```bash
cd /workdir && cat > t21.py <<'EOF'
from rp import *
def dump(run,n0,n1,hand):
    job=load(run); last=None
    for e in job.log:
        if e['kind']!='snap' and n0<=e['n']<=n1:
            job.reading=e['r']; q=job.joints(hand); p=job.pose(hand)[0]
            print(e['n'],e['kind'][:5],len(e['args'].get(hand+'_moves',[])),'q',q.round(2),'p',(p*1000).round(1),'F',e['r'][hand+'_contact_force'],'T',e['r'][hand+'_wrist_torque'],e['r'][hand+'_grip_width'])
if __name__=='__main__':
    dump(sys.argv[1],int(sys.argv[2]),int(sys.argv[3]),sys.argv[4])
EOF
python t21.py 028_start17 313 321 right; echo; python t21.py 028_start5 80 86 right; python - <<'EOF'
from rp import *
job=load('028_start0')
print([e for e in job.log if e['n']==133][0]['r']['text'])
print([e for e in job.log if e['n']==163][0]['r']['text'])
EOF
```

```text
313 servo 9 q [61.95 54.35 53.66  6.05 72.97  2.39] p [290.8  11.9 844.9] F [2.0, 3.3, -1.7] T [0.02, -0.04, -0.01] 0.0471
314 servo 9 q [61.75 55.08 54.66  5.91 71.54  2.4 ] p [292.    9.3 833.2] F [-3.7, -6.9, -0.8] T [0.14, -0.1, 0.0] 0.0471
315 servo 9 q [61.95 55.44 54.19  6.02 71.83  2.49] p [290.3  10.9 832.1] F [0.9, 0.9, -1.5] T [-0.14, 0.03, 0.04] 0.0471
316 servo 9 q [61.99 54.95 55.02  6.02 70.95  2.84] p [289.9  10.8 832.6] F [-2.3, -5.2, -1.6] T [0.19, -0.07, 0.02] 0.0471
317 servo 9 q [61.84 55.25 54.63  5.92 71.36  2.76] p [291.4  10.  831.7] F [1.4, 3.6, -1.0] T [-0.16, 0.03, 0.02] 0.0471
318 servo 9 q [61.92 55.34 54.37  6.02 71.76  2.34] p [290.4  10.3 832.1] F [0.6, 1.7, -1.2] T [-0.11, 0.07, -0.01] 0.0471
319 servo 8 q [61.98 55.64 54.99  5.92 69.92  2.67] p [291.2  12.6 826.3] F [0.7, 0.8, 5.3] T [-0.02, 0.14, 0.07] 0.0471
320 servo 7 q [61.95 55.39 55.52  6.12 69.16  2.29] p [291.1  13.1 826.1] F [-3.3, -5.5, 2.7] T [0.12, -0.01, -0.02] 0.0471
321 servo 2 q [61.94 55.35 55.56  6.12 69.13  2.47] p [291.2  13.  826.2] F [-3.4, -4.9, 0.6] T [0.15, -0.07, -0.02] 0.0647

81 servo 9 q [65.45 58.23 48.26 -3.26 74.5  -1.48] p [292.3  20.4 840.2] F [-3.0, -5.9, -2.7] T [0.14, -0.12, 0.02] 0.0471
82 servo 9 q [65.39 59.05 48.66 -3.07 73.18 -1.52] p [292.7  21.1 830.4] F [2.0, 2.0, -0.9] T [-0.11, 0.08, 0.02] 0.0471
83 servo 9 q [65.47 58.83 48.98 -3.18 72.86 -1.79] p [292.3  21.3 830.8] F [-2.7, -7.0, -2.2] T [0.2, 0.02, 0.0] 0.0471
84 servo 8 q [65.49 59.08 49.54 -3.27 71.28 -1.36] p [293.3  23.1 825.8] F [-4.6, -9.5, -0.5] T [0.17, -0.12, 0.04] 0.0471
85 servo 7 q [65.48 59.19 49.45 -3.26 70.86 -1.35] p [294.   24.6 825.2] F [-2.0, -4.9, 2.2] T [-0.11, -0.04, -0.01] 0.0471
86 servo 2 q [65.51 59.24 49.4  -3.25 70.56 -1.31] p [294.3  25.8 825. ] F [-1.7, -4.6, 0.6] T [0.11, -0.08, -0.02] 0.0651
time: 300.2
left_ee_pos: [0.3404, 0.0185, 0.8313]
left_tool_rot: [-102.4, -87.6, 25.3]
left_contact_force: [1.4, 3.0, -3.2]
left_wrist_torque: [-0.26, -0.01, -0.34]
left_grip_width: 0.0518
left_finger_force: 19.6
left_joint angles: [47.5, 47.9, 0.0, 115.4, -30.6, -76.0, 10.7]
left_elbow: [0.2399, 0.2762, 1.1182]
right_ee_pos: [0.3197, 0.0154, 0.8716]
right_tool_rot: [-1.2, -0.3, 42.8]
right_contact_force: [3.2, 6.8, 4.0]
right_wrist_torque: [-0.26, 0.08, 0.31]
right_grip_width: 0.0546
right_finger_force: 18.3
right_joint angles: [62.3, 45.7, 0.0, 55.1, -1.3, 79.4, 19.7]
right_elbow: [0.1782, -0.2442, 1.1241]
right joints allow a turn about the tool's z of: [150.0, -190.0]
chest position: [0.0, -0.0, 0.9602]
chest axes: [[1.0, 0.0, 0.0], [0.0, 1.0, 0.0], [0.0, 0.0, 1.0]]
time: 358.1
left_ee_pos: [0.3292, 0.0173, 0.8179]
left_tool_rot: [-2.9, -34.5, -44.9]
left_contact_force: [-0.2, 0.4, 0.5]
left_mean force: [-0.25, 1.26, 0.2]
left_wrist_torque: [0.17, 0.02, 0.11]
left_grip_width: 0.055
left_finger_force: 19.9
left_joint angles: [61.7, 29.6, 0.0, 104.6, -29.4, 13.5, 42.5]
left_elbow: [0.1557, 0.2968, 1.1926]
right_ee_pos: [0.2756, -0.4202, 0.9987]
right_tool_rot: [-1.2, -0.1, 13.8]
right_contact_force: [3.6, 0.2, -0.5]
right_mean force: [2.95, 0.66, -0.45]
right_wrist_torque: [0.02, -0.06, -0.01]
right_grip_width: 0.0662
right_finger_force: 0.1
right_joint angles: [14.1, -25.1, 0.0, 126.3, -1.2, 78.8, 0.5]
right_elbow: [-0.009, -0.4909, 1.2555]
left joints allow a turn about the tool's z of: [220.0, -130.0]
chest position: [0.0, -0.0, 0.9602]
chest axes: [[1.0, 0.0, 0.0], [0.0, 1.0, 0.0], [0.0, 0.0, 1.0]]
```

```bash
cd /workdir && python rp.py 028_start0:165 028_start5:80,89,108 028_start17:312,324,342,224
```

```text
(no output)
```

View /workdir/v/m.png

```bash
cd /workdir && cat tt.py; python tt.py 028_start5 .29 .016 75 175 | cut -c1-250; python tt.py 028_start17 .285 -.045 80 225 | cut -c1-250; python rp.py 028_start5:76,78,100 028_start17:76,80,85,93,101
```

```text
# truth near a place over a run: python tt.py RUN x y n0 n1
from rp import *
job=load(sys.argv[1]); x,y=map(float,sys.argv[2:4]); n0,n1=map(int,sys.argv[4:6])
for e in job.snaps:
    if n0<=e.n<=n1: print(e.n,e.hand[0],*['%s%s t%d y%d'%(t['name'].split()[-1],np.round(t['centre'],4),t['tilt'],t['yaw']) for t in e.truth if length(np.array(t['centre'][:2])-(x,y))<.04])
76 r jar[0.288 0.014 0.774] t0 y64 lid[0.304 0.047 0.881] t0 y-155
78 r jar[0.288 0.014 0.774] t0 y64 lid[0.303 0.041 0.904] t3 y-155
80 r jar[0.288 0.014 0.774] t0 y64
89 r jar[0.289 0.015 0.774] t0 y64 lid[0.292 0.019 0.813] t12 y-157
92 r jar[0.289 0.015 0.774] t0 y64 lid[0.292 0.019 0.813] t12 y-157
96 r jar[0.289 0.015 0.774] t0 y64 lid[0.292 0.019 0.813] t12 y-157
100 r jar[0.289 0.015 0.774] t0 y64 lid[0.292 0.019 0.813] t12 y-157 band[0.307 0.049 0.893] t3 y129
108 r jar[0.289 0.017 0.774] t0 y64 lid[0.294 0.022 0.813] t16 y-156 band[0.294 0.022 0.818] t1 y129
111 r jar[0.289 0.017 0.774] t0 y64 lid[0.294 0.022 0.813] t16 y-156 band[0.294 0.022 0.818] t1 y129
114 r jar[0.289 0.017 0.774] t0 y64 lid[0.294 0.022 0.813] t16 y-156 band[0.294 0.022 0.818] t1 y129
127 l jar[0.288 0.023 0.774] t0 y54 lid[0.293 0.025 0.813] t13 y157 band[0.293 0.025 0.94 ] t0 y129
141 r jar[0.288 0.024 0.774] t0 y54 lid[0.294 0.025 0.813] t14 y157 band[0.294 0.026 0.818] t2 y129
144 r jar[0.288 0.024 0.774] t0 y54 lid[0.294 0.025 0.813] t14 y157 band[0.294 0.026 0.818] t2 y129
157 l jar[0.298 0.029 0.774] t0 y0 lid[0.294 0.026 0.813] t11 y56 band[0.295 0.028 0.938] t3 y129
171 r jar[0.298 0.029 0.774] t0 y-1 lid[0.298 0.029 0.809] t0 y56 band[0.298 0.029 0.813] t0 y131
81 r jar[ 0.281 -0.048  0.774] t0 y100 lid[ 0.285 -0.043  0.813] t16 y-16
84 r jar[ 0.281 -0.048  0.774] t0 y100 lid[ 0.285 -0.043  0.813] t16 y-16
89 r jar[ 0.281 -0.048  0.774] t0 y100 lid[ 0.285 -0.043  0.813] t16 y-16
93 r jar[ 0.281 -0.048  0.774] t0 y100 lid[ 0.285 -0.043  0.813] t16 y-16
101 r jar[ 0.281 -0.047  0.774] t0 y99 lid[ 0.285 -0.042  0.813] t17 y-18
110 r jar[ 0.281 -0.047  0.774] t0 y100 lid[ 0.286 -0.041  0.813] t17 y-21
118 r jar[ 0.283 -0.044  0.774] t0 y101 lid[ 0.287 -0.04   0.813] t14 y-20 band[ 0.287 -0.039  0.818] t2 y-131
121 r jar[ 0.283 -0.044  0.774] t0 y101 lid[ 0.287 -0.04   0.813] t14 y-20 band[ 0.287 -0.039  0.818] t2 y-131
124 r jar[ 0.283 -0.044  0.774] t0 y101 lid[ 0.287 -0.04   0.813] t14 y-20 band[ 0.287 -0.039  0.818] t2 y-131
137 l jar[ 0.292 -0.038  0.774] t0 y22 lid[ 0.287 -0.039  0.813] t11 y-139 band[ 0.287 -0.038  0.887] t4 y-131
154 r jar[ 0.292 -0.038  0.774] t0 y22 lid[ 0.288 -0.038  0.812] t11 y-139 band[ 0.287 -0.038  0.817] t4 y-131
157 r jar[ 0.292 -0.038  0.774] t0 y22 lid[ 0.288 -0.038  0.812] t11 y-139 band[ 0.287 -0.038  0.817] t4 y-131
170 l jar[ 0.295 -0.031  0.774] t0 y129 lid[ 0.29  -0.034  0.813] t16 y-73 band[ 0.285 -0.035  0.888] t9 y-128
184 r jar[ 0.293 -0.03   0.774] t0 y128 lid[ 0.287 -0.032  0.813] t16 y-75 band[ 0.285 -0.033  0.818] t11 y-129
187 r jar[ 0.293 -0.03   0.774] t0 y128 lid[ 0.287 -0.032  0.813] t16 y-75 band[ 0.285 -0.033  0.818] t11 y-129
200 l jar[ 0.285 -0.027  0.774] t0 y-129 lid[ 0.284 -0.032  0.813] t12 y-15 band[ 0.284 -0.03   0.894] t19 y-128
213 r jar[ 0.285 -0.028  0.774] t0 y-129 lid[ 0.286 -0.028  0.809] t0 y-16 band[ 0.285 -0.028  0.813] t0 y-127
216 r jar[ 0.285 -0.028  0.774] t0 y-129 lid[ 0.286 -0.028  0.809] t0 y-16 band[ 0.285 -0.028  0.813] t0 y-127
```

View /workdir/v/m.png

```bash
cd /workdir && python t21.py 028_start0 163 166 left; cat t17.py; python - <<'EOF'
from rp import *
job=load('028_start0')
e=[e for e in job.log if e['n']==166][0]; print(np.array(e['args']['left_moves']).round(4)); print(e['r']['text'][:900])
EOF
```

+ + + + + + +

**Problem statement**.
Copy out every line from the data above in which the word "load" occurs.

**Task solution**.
    job=load(run); last=None
job=load('028_start0')
job=load(sys.argv[1]); x,y=map(float,sys.argv[2:4]); n0,n1=map(int,sys.argv[4:6])
job=load('028_start0')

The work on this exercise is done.